Sex and gender, race and Orientalism in Steve Moore's Hercules comics

The Hercules comics written for Radical Comics by Steve Moore, Hercules: The Thracian Wars and Hercules: The Knives of Kush, narrate continuing adventures of the hero as the leader of a mercenary band of mythic heroes after the conclusion of his mythic Labors. The tone of the comics, particularly of The Thracian Wars, is ‘grim fatalism’, according to the author. The violence and pessimism of the comics are of a piece with the ‘gritty’ turn in twenty-first century Anglo-American speculative fiction, in text and on screen. This chapter explores Moore’s troubling presentation of gender, sex, and race in the foreground of the comics’ interaction with classical myth. Moore modifies the ancient source material in ways that inscribe his grim grit upon the bodies of the subaltern—women, people of colour, non-heterosexuals—in an uncritical replication of modern patterns of exploitation.

The Thracian Wars are informed in large part by the author’s anger over the United States’ military action in Iraq, reflected in his narrator Iolaus’ description of Hercules’ military campaign on behalf of the king of Thrace as ‘[a] holocaust of bloodshed, rape and burning villages’. Sexual violence, here as in many other Western fictions, acts as shorthand for the state of the fictional world: women’s damaged bodies are merely a medium for the thematic message, as when Hercules spears his former-lover-turned-antagonist Ergenia from behind and says, ‘[y]ou died the way you lived…impaled on a man’s shaft’. So also the characterization of Atalanta, whose primary personality trait is homoerotic desire, whose sexuality is linked causally to spousal rape, and whose secondary trait is suicidal ideation.

The Knives of Kush takes Hercules to Egypt, where the typical racist and Orientalist tropes of the Western tradition are on display. The titular Knives of Kush, a secret society of assassins from what Moore calls ‘the barbaric southern land of Kush’, are illustrated as dark-skinned (in contrast to the lighter-skinned northern Egyptians and the northern-European-like white Greeks and Thracians), are subjected to racist invective by a main character (the protagonist Meleager terms them ‘dark-haired vermin’), are called ‘cultists’ by Hercules, are portrayed as embracing martyrdom and the ‘paradise that awaits’ martyrs, and are tortured by the protagonists.

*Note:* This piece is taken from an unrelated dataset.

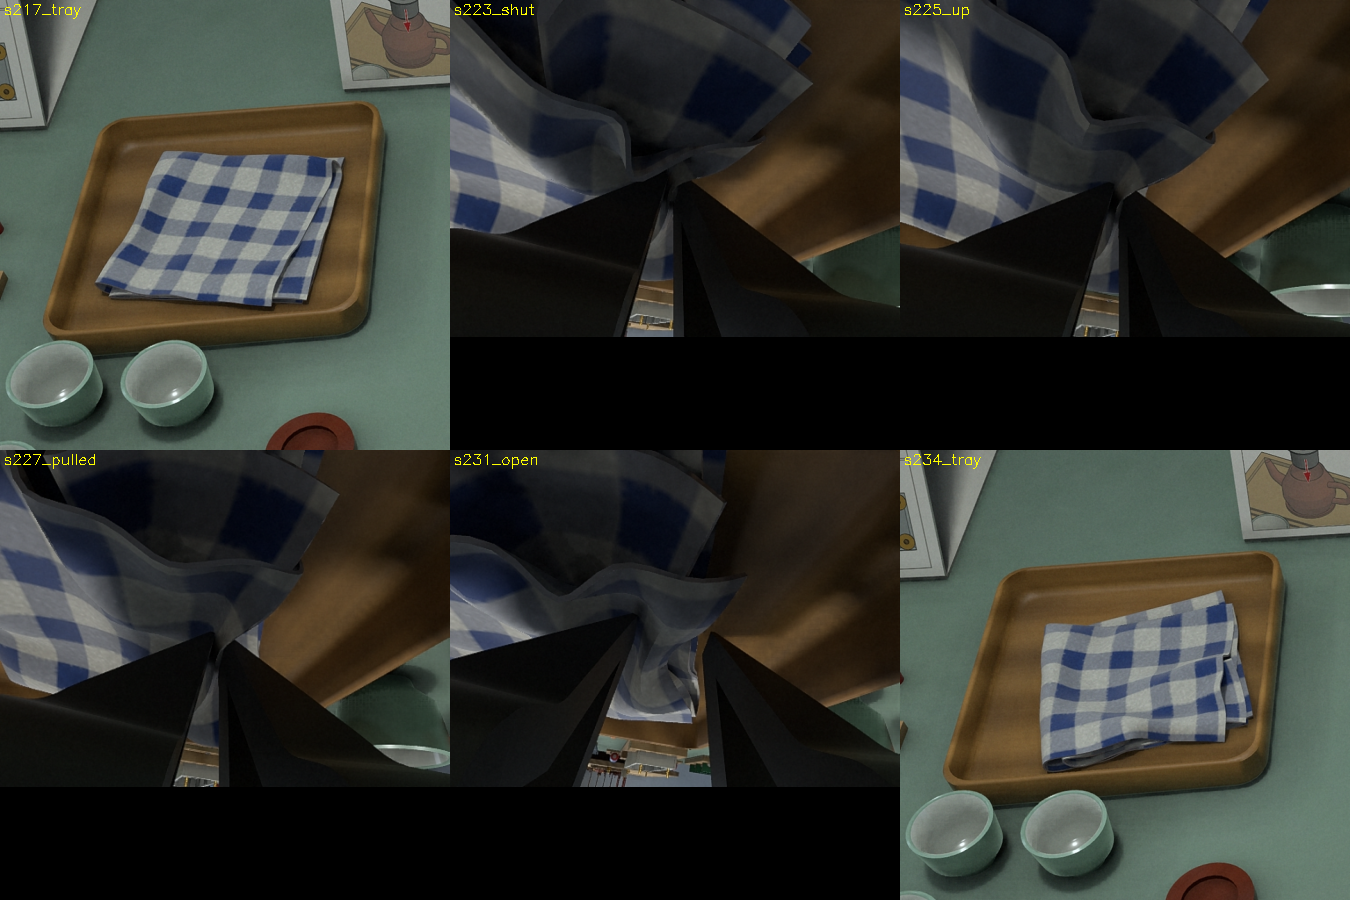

Given the author’s comments in interviews about Iraq, the Knives are a cipher for Western ideas of Islamic extremism. The comics offer no window into the experience of, and no possibility of empathy for, the Knives themselves. Hercules and his cohorts thus play the part of American counterterrorism forces, whose use of immoral tactics make them protagonists in the vein of Jack Bauer or the new cinematic Batman. The Hercules of the world of Steve Moore is neither culture hero nor alexikakos — he is a latter-day antihero.